В 1920 г. в «Переписке из двух углов» Вячеслав Иванов пишет Михаилу Гершензону: «Будем, подобно Ницше, настороженно следить за собой, нет ли в нас ядов упадка, заразы “декадентства”». За этим следует определение декадентства как «чувств[а] тончайшей органической связи с монументальным преданием былой высокой культуры вместе с тягостно — горделивым сознанием, что мы последние в ее ряду»[1]. Хотя историческим фоном к этому высказыванию Иванова служили революция и военный коммунизм, оно довольно точно передает то чувство, которое было так характерно для русских символистов, живших, как и их европейские коллеги последних десятилетий XIX века, с острым ощущением конца. В России это ощущение сопровождалось утопическими надеждами, которые здесь достигли размаха, неведомого Европе. Утопическая направленность проявлялась по — разному в политических, социальных и апокалиптических аспектах и, возможно, оказалась связующим звеном между занятыми преобразованием российской действительности кругами интеллигенции, которые в остальном имели между собой мало общего. Среди них были как мыслители — визионеры и ожидавшие апокалиптического преображения писатели мессианского толка, так и представители революционных течений, обернувшихся событиями 1905 и 1917 гг.
В данной монографии исследуется явление, известное как «русский духовный ренессанс», в рамках которого горстка апокалиптических визионеров вознамерилась преобразить жизнь[2]. Будучи истинными детьми fin de siècle — эпохи, захватившей в России и часть XX века, — они пропускали свои декадентские тревоги и утопические надежды сквозь призму апокалиптического видения, вдохновляясь различными мистическими и религиозными учениями, прежде всего книгой Откровения Иоанна Богослова (Апокалипсисом). В контексте одновременно религиозного идеализма и декадентского этоса они исповедовали мироощущение, которое я предлагаю называть «декадентским утопизмом». Данный термин предполагает причинно — следственные связи между их предчувствием конца и утопическими мечтаниями. Это мироощущение, воплотившееся в новаторских художественных и жизненных практиках, было обусловлено их попытками преодолеть эпохальный кризис, столь точно описанный в знаменитой сентенции Вяч. Иванова, с которой мы начали введение, где современники поэта названы «последними в ряду».

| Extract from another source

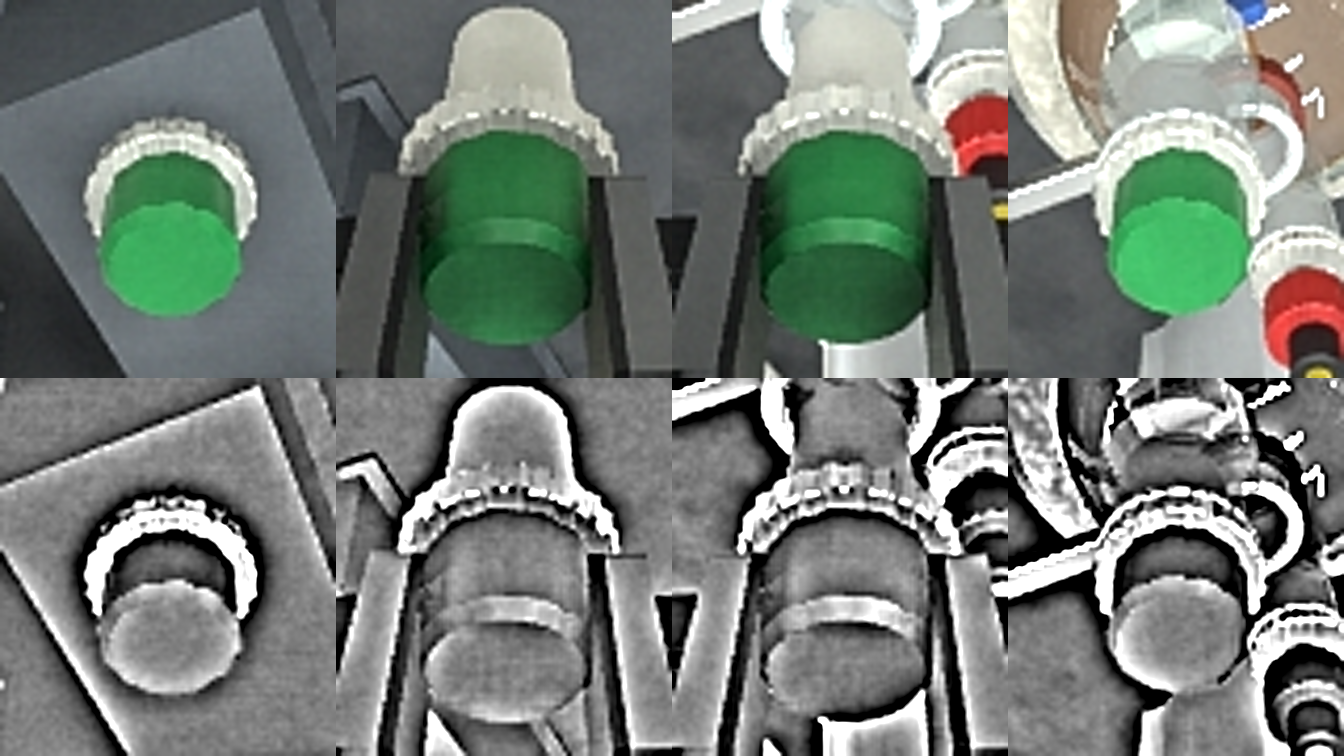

Герои этого исследования существовали в пространстве этоса, подчеркивавшего физический упадок, и искали экономику желания, которая преодолела бы явление, в европейской медицине получившее название «дегенерация» (вырождение). Прежде всего они стремились обессмертить тело любви, преодолев смерть: в поколении fin de siècle в России смертью были одержимы не только декаденты, но и представители утопических течений[3]. Наиболее радикальные из них, озабоченные вопросами пола и смысла любви, верили, что могут победить смерть, если станут сопротивляться природному императиву прокреативности и отвергнут традиционные взгляды на пол. Как я покажу, декаденты — утописты, отвергая бремя деторождения, поставили себе цель преодолеть смертную природу человека посредством парадоксальной эротической экономики.
Такой утопический проект был связан с духом времени: в России из‑за социополитического отставания fin de siècle начался позже, чем в Европе, и продолжался дольше, захлестнув начало XX века. Этот характерный для России временной сдвиг породил в культуре ощущение запоздалости, которое в европейском fin de siècle связывалось с декадентством. В России запоздалость повлекла за собой неожиданные последствия. Например, согласно Виктору Шкловскому, позднее развитие русского романа породило жанр, который не стал подражанием устоявшейся литературной традиции, а пародировал западноевропейскую художественную прозу, таким образом положив начало обновлению жанра романа[4]. Я полагаю, что одним из последствий запоздалого fin de siècle в России стало слияние декадентского и утопического сознания. Вместо линейной траектории истории, заканчивавшейся декадансом, утопия предлагала внеисторическую парадигму, которая ведет к обновлению жизни.
В основе русской «эротической утопии» — термин принадлежит Сергею Зеньковскому, который приписывает его Евгению Трубецкому[5], — лежало убеждение в том, что только любовь может преодолеть смерть и сделать тело бессмертным. Эротическая утопия представляет собой альтернативный взгляд на проблематичные взаимоотношения Эроса и Танатоса по отношению к более известной концепции инстинкта смерти у Фрейда. Но русские адепты этой утопии покушались не только на законы природы; отказываясь считать биологию судьбой, они коренным образом пересматривали индивидуальный опыт эротической любви. Целью программы эротической революции в их понимании было преодоление кризиса сексуальности в Европе, создание новых форм любви и соответствующих жизненных практик, которые преобразили бы семью и даже самое тело[6]. Самой противоречивой «реальной» дилеммой, которую поставила эта утопия, была вера в то, что преображение жизни может быть достигнуто только посредством преобразования желания, запрещающего совокупление.